4. VRMMOにおける食事や戦闘はリアルになればなるほどSAN値が減る

 怪奇! ゴブリンの前に突如あらわれる謎の変質者!


 群れからはぐれたゴブリンを狙う、無駄にプロポーションのいいアサシン♀!


 誘惑された先、路地裏にいざなわれたゴブリンを待ち受ける運命とは一体……!!







「いけるなこれ」


 通路の奥、早速できあがった死にたてほやほやのゴブリンを前に、俺たちは死体あさりをしながら新たな会議を開いていた。

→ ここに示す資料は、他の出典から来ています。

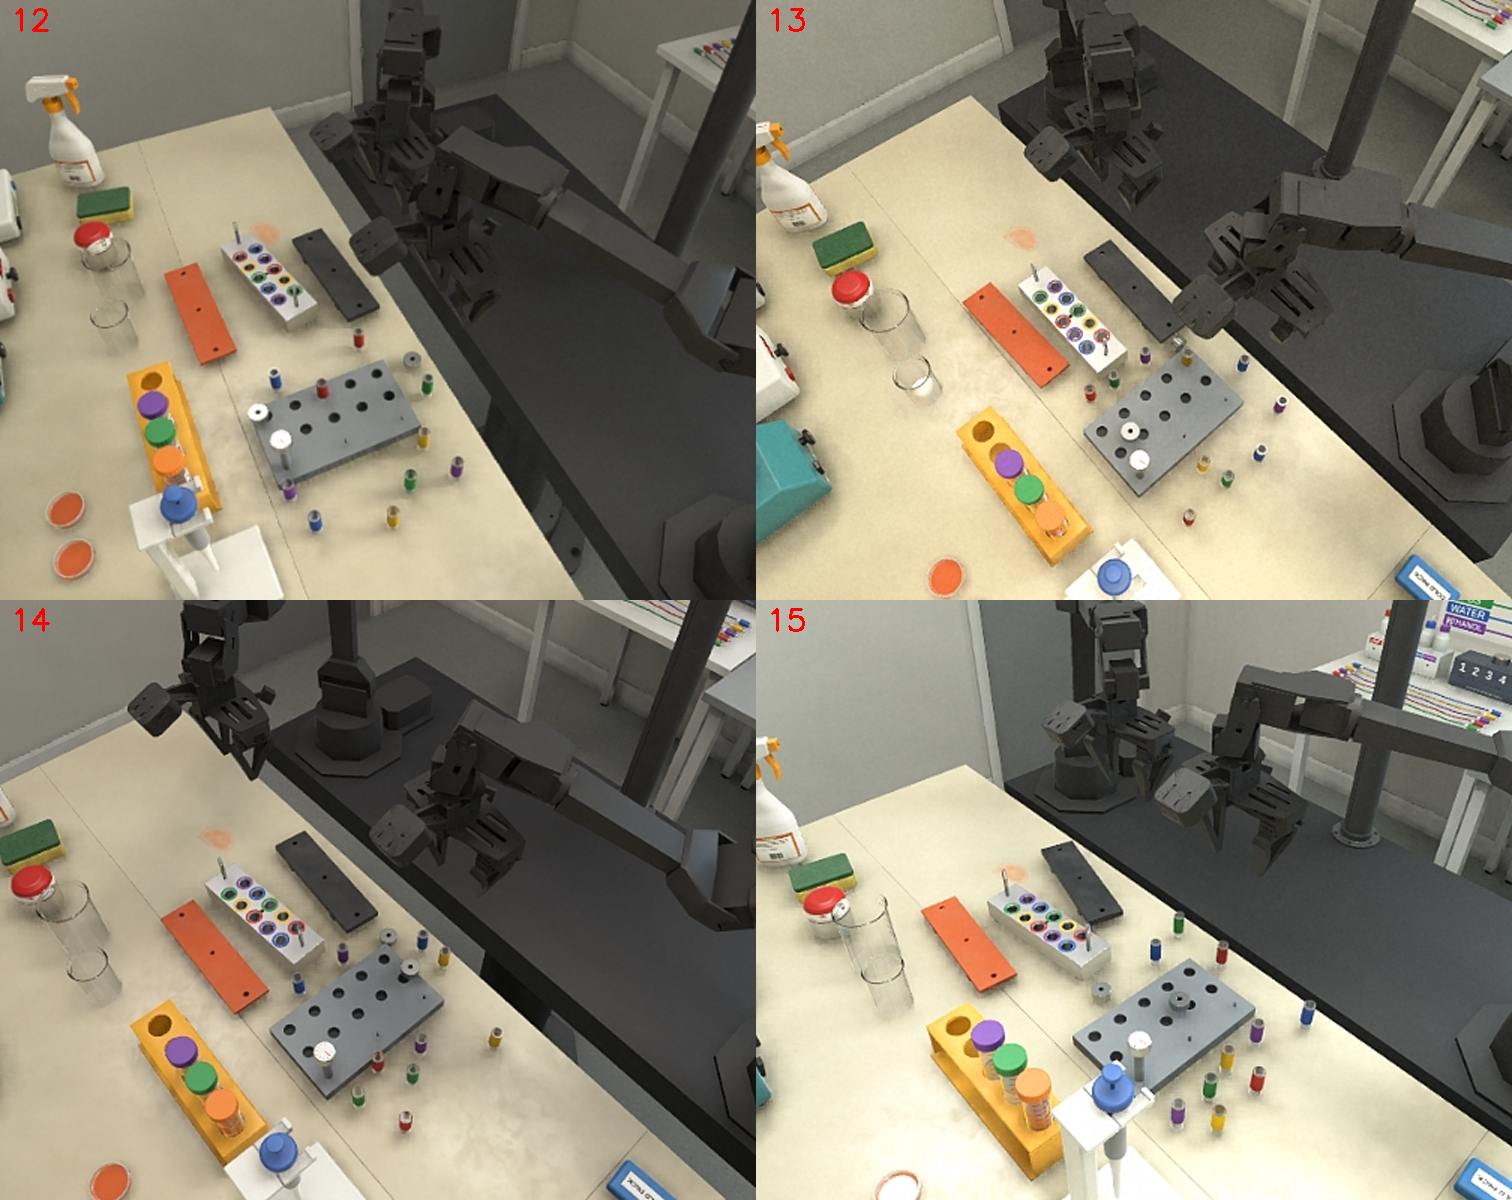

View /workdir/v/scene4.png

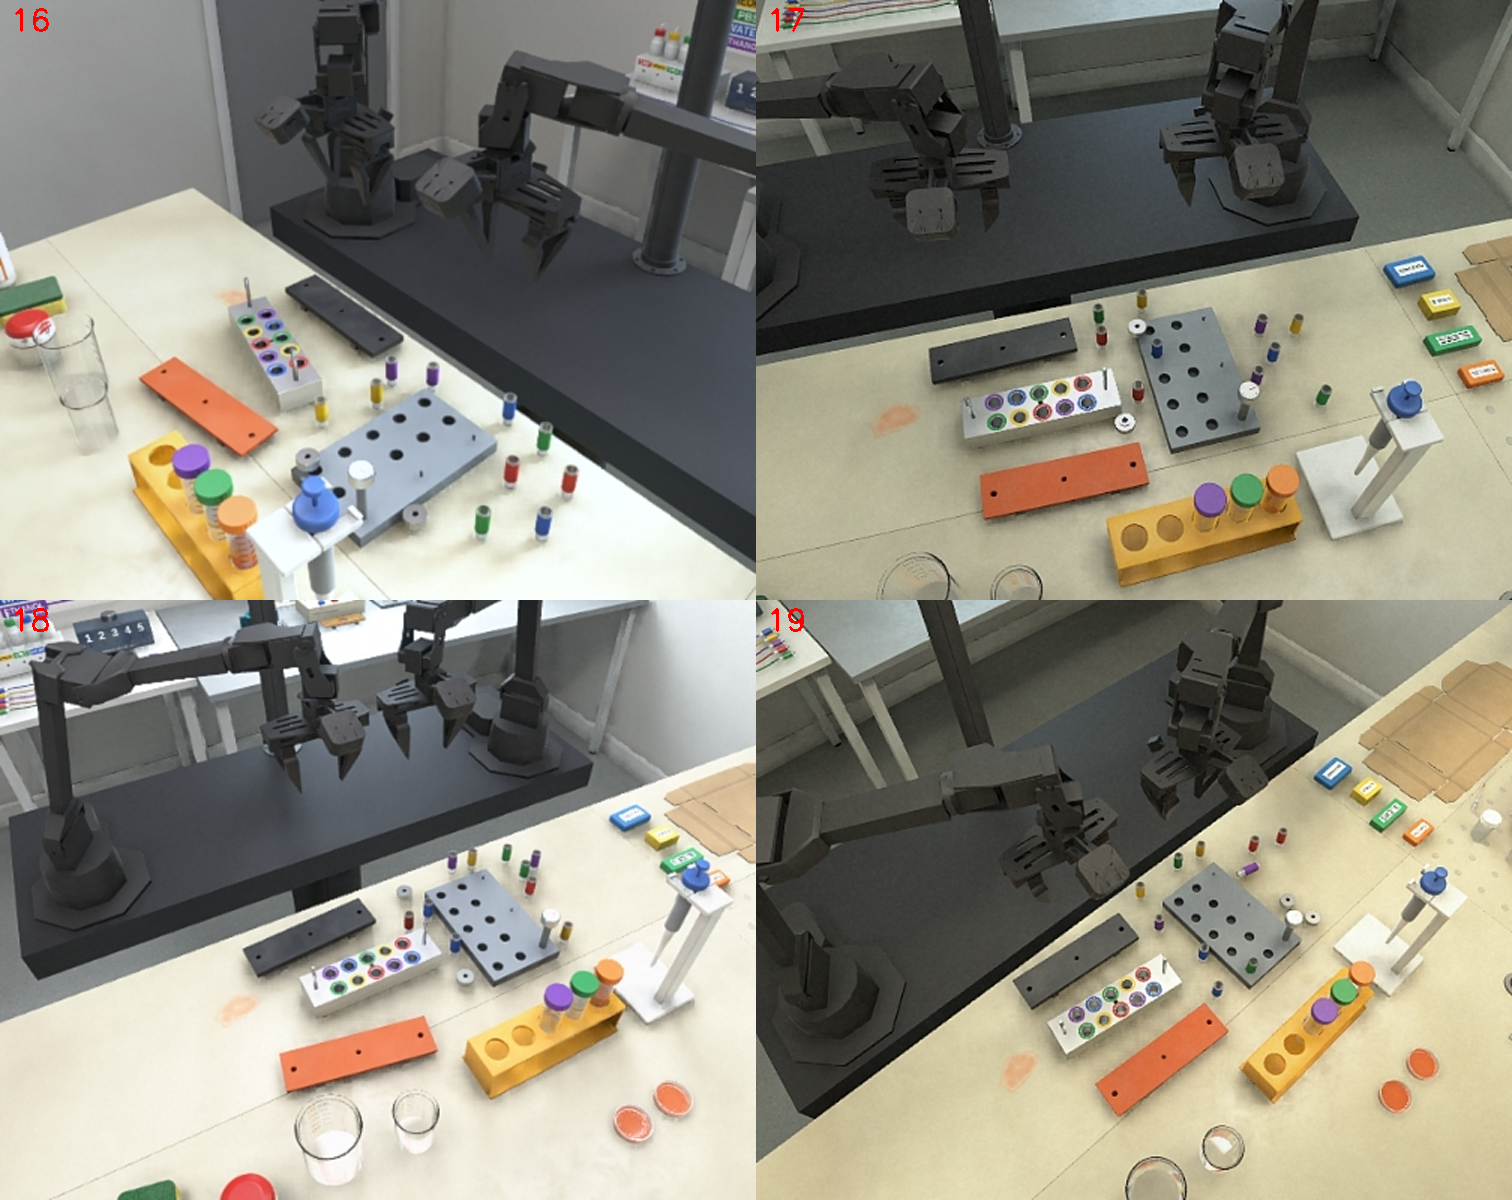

「なんでリンクしたゴブリン全部ぶっちぎってハイドできるんですか……」

「忍者なので(小声)」


 しょーたろーのドン引きした質問に、いつになく体育座りでMPを自然回復させているモブ子が黙々と答えている。


 結論から言うと、ゴブリンはリンクした。

 一番近くにいたゴブリンに狙いを定めたモブ子が、まるで夜道の露出狂のごとく突然ゴブリンの目の前にあらわれ、怒りのヘイトをもぎ取るやいなやリンクした部屋全体のゴブリンが雪崩のようにモブ子に突撃してきた。


 あ、これは死んだな。

 開始早々俺たちが死を覚悟したとき、なぜかモブ子はこともなげに。よっぽどハイド慣れしてないとできない荒業としか考えられんのだが、こいつはアサシンライフがほぼすべてハイドしたままという異常なる存在なので可能なんだろう。知らんけど。


「お」


 俺は死体ゴブリンから出てきた謎のアイテムを取り出して掲げた。


 中華鍋~。


「なぜ……中華鍋が?」

「武器なのか?(小声)」

「満腹値の関係なんですかね」


 調理しろと?


「さて(小声)」


 モブ子がよっこらせと立ち上がった。


「ちょっくら男ひっかけてくるね(小声)」






 路地裏の奥。

 積みあがった死体を前に、俺としょーたろーは新たに手に入ったブツを葉巻(薬草)を咥えながらカウントしていた。


「しけてんな」

「つまんねえ連中だぜ」


 ぷふぅ~(薬草)。


 この俺たちの控える通路まで見事に一匹だけ釣ってきては全員でボコるというアリ地獄のような美人局つつもたせゲームは、モブ子のキモすぎるPSプレイヤースキルのおかげで無事成功していた。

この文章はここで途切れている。